ProRaris ist der Dachverband der Schweizer Patientenorganisationen für seltene Krankheiten. Er vertritt die Interessen Betroffener und ihrer Angehörigen gegenüber Politik, Behörden und Fachinstitutionen, fördert Vernetzung und Wissensaustausch und setzt sich für bessere Diagnose, Versorgung und Forschung ein. ProRaris sensibilisiert Öffentlichkeit und Entscheidungsträger für die besonderen Herausforderungen seltener Krankheiten und stärkt die Stimme der Patient:innen auf nationaler Ebene.

Das Rare Disease Action Forum ist eine in der Schweiz ansässige, unabhängige Organisation, die sich der Förderung konkreter Maßnahmen für Menschen mit seltenen Krankheiten widmet. Das Forum bringt Patient:innen, politische Entscheidungsträger:innen sowie Fachpersonen aus Gesundheitswesen, Forschung und Industrie zusammen, um den Dialog zu stärken und nachhaltige Lösungen zu entwickeln. Ziel ist es, politische Rahmenbedingungen zu verbessern, Innovation zu fördern und den Zugang zu Diagnose, Therapie und Versorgung auf nationaler und internationaler Ebene zu stärken.

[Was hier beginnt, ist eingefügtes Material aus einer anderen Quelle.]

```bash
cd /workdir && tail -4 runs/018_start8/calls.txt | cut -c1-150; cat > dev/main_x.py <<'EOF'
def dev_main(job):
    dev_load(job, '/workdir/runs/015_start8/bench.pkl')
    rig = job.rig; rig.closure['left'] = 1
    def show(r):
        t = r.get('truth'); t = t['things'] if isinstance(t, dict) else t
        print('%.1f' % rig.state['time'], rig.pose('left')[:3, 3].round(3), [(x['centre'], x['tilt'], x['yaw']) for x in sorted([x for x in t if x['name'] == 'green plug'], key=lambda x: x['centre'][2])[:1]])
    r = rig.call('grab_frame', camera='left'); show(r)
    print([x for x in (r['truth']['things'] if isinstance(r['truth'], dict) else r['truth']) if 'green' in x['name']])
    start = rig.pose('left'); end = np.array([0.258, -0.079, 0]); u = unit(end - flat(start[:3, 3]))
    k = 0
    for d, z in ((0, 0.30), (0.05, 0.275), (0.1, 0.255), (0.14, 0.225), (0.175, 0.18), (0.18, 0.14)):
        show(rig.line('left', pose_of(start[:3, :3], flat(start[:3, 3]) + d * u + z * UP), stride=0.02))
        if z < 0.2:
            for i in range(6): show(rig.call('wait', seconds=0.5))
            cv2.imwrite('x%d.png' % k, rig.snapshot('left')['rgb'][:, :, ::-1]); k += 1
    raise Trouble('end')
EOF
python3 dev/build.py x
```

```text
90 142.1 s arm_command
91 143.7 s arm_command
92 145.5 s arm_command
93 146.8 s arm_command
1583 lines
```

EURORDIS – Rare Diseases Europe ist eine paneuropäische Allianz von Patientenorganisationen für seltene Krankheiten. Sie vertritt die Interessen von über 30 Millionen Betroffenen in Europa, fördert Forschung, Vernetzung und Wissensaustausch und setzt sich auf EU-Ebene für bessere Diagnostik, Therapien und Versorgung ein. EURORDIS stärkt die Stimme der Patient:innen in Politik, Wissenschaft und Gesundheitssystemen und treibt die Entwicklung nachhaltiger Lösungen für seltene Krankheiten voran.

Der Deutsche Bundesverband Angiologie ist eine wichtige Anlaufstelle und Ergänzung im deutschsprachigen Raum für Menschen mit Gefässfehlbildungen und Angiodysplasien. Der Verband stellt umfangreiche Patienteninformationen bereit, fördert den Erfahrungsaustausch und unterstützt die Vernetzung mit spezialisierten Fachzentren. Für Betroffene in der Schweiz bietet er zusätzliche Orientierung, Wissen und Perspektiven, insbesondere bei seltenen Gefässerkrankungen und grenzüberschreitenden Fragestellungen.

Das COMPGEFA Compendium Gefässanomalien ist ein umfassendes fachliches Nachschlagewerk zu angeborenen und erworbenen Gefässanomalien. Es bündelt aktuelles medizinisches Wissen zu Klassifikation, Diagnostik, Therapie und Verlauf dieser seltenen Erkrankungen und richtet sich an Fachpersonen verschiedener Disziplinen. Ziel ist es, eine einheitliche Terminologie zu fördern, die Versorgungsqualität zu verbessern und eine fundierte interdisziplinäre Zusammenarbeit zu unterstützen.

VASCERN ist ein Europäisches Referenznetzwerk für seltene vaskuläre Erkrankungen. Es vereint spezialisierte Zentren, Fachpersonen und Patient:innenorganisationen aus ganz Europa, um Wissen, Expertise und bewährte Verfahren zu bündeln. Ziel ist es, die Diagnostik, Behandlung und langfristige Versorgung von Menschen mit seltenen Gefässerkrankungen zu verbessern, den grenzüberschreitenden Austausch zu fördern und europaweit hohe Versorgungsstandards sicherzustellen.